Читать «Поклонение волхвов» онлайн - страница 14

Сухбат Афлатуни

«Не слышно шуму городского, в заневских башнях тишина», – донеслось откуда-то, с распаренных дворов, с мокрых полосатых будок, с запираемых лавок, от которых метлами гнали прочь воду.

Донеслось и угасло.

* * *

Он встретил ее, переходя мост.

В тот июнь Петербург изнемогал под тополиным пухом. Пух летел отовсюду, ложился рубашкой на воды, скатывался под ногами в фитюли, вроде тех, какими прочищают уши и носы орущим детям. Едва поднимался ветер, улицы начинали кашлять и тереть глаза. Николенька дышал в платок, шел на ощупь среди цилиндров и шляпок. Под ногами жили своей ненадежной жизнью доски моста, еще ниже – вода в оспинах солнечных пятен. Николенька чихал, прижимал планшет с рисунками, мост все не мог закончиться и мяукал рассохшейся древесиной.

Николенька уперся слезящимся взглядом в черную морду грифона. За мордой желтели два крыла. В пыльной пасти терялся один из тросов, поддерживавших стоптанный хребет моста.

Николенька чихнул – и увидел ее.

Она стояла в пестром, кричавшем своею убогостью платье. На щеках – мятые розы, губы – свежий порез, открытая рана. Зрачки с золотой каплей – то ли природной, то ли отсвет грифоньих крыл. Пух летел, она ловила его и катала меж пальцев, словно пряла пряжу.

Николенька глянул на нее и еще раз чихнул.

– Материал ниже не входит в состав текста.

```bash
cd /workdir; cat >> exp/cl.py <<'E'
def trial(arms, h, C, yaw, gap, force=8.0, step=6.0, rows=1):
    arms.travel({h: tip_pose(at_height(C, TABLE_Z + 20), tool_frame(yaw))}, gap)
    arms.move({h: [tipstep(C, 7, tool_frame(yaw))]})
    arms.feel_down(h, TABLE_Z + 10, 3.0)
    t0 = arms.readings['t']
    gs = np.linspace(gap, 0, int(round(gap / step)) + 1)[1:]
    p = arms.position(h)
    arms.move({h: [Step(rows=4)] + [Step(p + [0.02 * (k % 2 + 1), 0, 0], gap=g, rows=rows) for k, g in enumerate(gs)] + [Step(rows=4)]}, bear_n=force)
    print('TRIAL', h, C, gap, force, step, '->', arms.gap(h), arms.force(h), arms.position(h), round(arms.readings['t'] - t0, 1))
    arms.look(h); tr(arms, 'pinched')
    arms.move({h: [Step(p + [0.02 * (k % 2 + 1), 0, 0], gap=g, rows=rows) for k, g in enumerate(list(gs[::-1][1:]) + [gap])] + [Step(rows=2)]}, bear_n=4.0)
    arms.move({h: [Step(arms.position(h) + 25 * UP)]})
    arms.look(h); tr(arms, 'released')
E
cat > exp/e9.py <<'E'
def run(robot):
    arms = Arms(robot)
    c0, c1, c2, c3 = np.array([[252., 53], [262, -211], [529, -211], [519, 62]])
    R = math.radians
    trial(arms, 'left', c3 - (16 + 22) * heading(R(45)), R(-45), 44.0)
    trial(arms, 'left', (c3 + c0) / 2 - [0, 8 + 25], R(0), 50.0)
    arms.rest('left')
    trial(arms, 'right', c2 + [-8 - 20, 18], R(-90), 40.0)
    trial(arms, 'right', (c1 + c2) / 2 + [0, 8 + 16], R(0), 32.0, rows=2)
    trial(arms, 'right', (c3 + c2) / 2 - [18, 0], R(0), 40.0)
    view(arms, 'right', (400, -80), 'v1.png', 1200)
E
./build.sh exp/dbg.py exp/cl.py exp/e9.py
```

С этого чиха и началось их знакомство. Высыпались из планшета рисунки и вознамерились лететь в канал, а девица принялась их ловить и возвращать рисовальщику. А рисовальщик, он же чихальщик, он же Николенька, преисполнился благодарности. И в носу вдруг полегчало, отчего бы не поговорить со спасительницей?

Но, завязав узелок невинной беседы, он уже не мог его распутать и шел, опутанный, вдоль канала. Волокнистый тополиный блуд осыпал их; Николенька останавливался и чихал, девица желала ему здоровья. Спрашивала позволения снять с волос и воротника его пушиночку и снимала, катая меж пальцев, словно пряжу, а он все больше в ней запутывался. Ибо прикосновения ее были сладки, и в зрачках ее горели золотые капли – то ли природные, то ли рожденные бликами на чешуе канала. И когда они пришли в ее темную квартиру, планшет с рисунками снова был уронен, и снова разлетелись рисунки, но поднимать их не стал никто.

А потом узелок распутался, и слова сами образовывались на языке. «Я грязная», – говорила она. «Ты чистая», – возражал он. «Нет, я грязная». Сказала: «Только не бей меня» – и посмотрела так, словно хотела, чтобы он ее ударил. «Ты чистый, – шептала она уже примирительно, почти сонно, – чистый…»

И он уснул, даже не уснул, а влился в ее сон, заразительный, забирающий в себя. В этом сне она шла по разбухшему от сочной весен ней грязи полю, и подол ее платья был облеплен землей, и сама юбка уже прониклась влагой и липла к ногам. «Вот видишь, до чего я грязная», – продолжала она прерванный засыпанием спор, указывая на облепленную земляной кашей юбку. И шла дальше по черному, в горбушках нестаявшего снега, полю. «Ты чистая», – пытался взять ее за руку Николенька и вырвать из влажных объятий земли. «Как тебя зовут?» – вдруг догадался спросить, пользуясь вседозволенностью сна. «Зачем тебе мое имя? – останавливается она и глядит темным, с золотистой изморозью, зрачком. – Оно странное, – шевеление облепленной юбки, черной оплывшей свечи, – ведь я родилась не здесь». Далеко-далеко отсюда, от холодных, стянутых в корсет гранита, питерских рек, от холодных церквей с младенцами, погружаемыми в серебряную воду. Там, на востоке, в степях, где прятались ее родители, где не было ничего вокруг, говорящего или пахнущего по-русски, и родилась она. И не было церкви, где окрестить ее, дочь страха, окунув в плачущую, всхлипывающую именами воду. Так они и жили втроем, передвигаясь по степи, он, она и дочь их, пока не увидели вдали церковь и не поняли, что вернулись на родину, то есть к месту смерти. Здесь, чтобы обмануть смерть, они разделились, и каждый пошел своей дорогой, не оглядываясь, по исходящему темным невестинским соком полю.